There is more to it than stereotypes ~8 minutes read~
The first few words of Maltese any foreigner learns soon after having moved to Malta inevitably include swearwords as well as some specific ones – ħamalli and pepè – whose meaning is not at all clear despite their popularity. Although considerable volumes of writing have been dedicated to the subject, here is a take on it from an outsider’s perspective.
In a nutshell: if you are fond of oriental philosophy then you’ve come to the right place since Malta has its own yin and yang elements too. No matter how opposite ħamalli and pepè are perceived to be, they are entirely inseparable at the core. The more detailed description of Malta’s best known social species might also serve for better understanding of the country.
Noun and adjective: ħamallu (masculine singular), ħamalla (feminine singular), ħamalli (plural)
Adjective: ħamallata (something that has attributes of ħamalli). Example: this car is a bit of a ħamallata.
For the rest of the country, ħamallu regular (latin: Ħamallus miletensis or Ħamallus vulgaris) is a separate species they try to dissociate from as much as possible and that makes Ħamallus vulgaris a keystone figure of Maltese society. The curious fact about Ħ. vulgaris is that, despite the fear to resemble him, nobody quite knows what it means to be one. Some might tell you it’s the bad manners and vulgar clothes, others are convinced it’s the lack of education and culture awareness while some would insist Ħ. vulgaris originates from certain localities and family backgrounds. All of them are partially true yet still miss the core indication of a true ħamallu regular – their profound disrespect and hostility to anything outside their little world. Whether they are genuinely clueless about the outer world or deliberately ignorant of it, ħamalli refuse to consider anything that does not concern themselves, their house, their band club or, maximum, their locality.
Ħamallu blasts the sound in his car or house, parks on two parking bays, occupies as much space as he can at the beach, builds a boat house on public land, disturbs his neighbours with outbursts of loudness and his neighbourhood – with gunshots because he recognizes no authority higher than himself.
Ħammali is not even a class phenomenon since recognizing certain class solidarity already broadens one’s perspective. On the other hand, a fisherman or a farmer is seldom ħamallu since he is humbled by the force much greater than himself – nature. Ħamallu regular is not thrilled by nature. His approach to anything is utilitarian. If he ever notices anything beautiful and delicate it is only for the sake of his pocket.

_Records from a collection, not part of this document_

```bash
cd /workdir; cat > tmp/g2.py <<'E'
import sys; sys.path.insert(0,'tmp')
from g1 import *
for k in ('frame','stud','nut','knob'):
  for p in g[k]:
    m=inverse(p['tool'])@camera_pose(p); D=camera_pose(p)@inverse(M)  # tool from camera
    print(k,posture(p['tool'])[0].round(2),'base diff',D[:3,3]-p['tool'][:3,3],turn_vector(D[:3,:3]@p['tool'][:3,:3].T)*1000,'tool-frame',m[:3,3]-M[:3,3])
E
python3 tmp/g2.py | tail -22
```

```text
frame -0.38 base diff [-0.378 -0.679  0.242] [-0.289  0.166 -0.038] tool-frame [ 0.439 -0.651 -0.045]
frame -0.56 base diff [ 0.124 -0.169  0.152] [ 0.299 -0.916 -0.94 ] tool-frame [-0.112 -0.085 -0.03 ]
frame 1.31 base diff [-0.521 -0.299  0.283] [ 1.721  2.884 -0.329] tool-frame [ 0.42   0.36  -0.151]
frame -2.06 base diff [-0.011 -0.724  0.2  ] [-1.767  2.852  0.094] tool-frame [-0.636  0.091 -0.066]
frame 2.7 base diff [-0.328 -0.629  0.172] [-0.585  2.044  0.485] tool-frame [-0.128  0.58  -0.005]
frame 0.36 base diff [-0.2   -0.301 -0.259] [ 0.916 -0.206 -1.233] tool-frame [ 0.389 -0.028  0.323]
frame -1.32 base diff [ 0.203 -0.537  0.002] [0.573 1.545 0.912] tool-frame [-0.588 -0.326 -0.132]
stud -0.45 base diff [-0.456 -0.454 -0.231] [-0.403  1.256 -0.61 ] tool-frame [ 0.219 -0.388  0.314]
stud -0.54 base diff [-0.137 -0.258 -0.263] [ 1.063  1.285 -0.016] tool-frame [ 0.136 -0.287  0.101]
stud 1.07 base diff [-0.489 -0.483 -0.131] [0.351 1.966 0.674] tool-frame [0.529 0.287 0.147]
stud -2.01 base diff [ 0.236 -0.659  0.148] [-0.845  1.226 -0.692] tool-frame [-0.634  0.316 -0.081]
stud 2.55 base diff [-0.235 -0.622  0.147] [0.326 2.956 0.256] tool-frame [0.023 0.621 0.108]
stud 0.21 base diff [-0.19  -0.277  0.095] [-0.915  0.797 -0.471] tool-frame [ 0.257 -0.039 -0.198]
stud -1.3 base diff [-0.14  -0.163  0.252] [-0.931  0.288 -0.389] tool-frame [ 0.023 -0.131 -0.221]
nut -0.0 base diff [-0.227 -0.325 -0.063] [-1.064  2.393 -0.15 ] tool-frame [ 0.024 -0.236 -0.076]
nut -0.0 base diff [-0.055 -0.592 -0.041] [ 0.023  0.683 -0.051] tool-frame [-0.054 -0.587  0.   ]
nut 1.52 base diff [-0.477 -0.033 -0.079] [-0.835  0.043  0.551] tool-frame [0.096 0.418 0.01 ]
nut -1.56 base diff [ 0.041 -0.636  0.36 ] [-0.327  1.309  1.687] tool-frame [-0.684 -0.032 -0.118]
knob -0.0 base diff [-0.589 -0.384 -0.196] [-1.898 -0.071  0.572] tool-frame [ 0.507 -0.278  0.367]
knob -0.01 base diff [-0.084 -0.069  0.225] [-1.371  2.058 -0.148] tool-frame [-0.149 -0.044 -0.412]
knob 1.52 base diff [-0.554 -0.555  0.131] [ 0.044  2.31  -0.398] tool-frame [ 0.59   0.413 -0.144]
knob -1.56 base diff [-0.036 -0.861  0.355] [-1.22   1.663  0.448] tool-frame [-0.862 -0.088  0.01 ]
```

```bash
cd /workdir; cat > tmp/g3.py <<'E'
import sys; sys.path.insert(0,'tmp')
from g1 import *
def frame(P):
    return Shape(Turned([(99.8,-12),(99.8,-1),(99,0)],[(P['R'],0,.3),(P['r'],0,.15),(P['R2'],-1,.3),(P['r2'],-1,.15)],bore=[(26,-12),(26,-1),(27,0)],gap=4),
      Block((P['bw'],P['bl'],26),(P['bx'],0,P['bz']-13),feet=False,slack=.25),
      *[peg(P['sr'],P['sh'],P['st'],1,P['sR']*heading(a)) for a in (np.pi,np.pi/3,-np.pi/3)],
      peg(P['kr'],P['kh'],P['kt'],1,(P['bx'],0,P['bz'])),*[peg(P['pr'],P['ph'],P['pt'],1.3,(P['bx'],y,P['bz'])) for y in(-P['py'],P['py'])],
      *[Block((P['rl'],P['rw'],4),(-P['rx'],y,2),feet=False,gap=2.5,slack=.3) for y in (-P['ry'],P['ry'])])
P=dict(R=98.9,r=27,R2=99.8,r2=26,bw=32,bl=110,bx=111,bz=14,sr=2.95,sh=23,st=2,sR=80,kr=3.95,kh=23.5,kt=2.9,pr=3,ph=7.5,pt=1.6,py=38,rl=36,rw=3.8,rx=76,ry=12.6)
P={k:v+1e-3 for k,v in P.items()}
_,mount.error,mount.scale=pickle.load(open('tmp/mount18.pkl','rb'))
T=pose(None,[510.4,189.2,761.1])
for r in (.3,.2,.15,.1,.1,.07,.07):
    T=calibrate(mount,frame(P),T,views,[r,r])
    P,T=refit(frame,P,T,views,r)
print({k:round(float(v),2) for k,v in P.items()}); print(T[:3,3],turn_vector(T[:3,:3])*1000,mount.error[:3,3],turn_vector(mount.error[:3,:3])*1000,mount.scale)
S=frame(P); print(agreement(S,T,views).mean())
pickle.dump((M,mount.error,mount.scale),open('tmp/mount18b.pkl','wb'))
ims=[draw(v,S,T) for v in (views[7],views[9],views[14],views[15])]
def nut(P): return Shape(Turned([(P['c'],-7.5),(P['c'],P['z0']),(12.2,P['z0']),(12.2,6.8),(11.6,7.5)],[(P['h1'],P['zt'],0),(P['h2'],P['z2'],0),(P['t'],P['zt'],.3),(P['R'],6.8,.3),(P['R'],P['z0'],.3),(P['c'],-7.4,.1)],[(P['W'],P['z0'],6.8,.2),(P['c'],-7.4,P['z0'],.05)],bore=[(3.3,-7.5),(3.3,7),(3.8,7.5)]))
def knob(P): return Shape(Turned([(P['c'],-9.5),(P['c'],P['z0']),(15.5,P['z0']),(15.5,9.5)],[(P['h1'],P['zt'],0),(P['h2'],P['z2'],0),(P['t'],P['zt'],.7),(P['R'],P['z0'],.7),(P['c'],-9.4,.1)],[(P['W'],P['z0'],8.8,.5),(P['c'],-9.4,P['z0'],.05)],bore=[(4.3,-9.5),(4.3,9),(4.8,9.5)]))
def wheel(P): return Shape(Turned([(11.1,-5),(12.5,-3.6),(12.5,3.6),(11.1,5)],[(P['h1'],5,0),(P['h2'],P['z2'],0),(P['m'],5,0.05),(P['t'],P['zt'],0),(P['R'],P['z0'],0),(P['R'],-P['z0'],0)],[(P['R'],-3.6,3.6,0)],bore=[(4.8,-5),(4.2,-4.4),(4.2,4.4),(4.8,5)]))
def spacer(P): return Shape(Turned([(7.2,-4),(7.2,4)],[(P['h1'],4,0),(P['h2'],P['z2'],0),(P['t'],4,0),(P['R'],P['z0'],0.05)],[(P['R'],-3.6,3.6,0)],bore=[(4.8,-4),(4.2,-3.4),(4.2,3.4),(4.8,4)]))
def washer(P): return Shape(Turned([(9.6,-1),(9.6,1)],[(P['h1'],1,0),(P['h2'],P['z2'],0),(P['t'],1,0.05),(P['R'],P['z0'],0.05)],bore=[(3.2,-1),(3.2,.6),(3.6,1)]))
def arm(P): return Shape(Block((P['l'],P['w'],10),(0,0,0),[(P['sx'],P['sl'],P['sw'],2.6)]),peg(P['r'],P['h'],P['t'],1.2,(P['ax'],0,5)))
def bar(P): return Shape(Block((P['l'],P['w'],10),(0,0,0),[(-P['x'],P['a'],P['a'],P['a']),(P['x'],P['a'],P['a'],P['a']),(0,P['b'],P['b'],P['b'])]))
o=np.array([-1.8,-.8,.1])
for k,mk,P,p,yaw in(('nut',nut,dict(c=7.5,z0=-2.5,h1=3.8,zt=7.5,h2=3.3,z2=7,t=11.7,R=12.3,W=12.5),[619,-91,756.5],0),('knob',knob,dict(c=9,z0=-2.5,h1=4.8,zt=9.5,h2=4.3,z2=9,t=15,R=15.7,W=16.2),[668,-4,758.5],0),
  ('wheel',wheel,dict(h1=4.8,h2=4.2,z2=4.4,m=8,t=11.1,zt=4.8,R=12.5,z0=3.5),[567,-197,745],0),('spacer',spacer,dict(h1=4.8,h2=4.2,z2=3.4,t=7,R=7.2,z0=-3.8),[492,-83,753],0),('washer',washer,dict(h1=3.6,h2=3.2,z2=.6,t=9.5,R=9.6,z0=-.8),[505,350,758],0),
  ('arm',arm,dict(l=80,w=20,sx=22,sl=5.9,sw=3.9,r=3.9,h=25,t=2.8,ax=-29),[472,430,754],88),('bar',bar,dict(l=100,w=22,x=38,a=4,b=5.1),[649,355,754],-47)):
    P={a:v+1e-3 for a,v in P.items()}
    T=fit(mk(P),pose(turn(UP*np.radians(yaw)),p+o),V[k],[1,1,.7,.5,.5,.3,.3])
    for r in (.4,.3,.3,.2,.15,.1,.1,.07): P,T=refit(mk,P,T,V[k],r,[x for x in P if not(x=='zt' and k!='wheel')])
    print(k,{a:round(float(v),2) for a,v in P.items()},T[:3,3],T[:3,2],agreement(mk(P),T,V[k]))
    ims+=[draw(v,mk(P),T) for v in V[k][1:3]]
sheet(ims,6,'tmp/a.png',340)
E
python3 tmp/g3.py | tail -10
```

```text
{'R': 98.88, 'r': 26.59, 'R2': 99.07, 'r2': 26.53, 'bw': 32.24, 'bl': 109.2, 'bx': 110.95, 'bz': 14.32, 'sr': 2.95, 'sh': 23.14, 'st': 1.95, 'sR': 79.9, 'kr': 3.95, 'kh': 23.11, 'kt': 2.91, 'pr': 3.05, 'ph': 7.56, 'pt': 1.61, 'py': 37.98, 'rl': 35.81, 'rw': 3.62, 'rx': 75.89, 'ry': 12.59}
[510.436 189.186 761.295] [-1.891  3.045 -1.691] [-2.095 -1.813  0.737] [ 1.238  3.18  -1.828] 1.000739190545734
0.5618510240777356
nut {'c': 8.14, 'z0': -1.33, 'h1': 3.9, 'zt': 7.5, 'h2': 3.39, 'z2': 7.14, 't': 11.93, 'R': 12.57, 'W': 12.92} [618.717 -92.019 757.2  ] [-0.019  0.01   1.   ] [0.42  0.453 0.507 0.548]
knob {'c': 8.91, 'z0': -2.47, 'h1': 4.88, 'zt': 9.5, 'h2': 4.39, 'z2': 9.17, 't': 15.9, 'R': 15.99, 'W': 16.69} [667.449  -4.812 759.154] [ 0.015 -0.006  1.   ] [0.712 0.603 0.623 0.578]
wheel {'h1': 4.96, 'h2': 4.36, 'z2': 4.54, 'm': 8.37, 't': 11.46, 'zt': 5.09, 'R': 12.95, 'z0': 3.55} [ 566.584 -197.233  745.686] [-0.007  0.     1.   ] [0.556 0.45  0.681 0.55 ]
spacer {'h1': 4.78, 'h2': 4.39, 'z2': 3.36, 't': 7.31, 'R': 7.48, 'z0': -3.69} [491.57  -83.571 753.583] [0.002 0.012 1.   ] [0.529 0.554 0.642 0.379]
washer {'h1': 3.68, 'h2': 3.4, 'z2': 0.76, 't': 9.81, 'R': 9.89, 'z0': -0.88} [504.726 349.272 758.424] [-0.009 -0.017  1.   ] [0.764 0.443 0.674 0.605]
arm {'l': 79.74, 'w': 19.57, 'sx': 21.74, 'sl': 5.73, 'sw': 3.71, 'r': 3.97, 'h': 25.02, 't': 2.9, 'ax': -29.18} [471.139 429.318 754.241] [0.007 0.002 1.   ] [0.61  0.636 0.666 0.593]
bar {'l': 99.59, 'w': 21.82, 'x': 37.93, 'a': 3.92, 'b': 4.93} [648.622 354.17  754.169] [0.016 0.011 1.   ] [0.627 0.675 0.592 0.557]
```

Someone might say ħamallu regular is not unique to Malta but widely spread across the globe. Well, similar varieties might be present in all countries yet Ħamallu miletensis is endemic to Malta because:
- he evolved in the specific conditions of post-colonial country environment, where higher education was a privilege originally available to the few;
- the absence of such great landscape features as mountains combined with the warm Mediterranean climate favour ħamallu power since there is nothing to keep the human ego in check. Not even the giant of Catholic church has managed to humble him down;
- he influences the absolute majority of social interactions in Malta. Be it the cases where ħamallu is the initiator or where the rest counteract his misdeeds, he still remains a centrepiece.
Another variation of ħamallu is ħamallu advanced (Ħamallus pergrandis). While still bearing the main characteristics of ħamallu regular (i.e. profound disrespect to anything outside his little world) he enjoys quite a bit of power and has access to the decision-making procedures at the national (sometimes international) level. He might not be of royal origin yet he shares Louis XIV of France’s maxim “I am the state” and expands his little world to as far as he can get. Ħamallu advanced is a dangerous species, for his financial assets allow him to implement his maxim without much resistance. Sadly, he truly is an international kind.
Noun: pepè (masculine singular, feminine singular, plural)
Ironically, pepé phenomenon is intertwined with the one of ħamallu since the main struggle of the former is to distinguish himself from the latter. Definitions of ħamallu/a/i vary and so do definitions of pepé. Pepé regular (Pepé vulgaris) sees himself a civilized, cultured, distinguished kind and makes sure everybody gets to notice his polish. To the rest of the population who is fortunate not to belong to either of ħamalli or pepé species, pepé regular is a smug philistine, a snob who craves to be recognized as pedigree. Pepé’s main life achievement is to be of a non-ħamallu bunch and he simply can’t get enough of his bliss.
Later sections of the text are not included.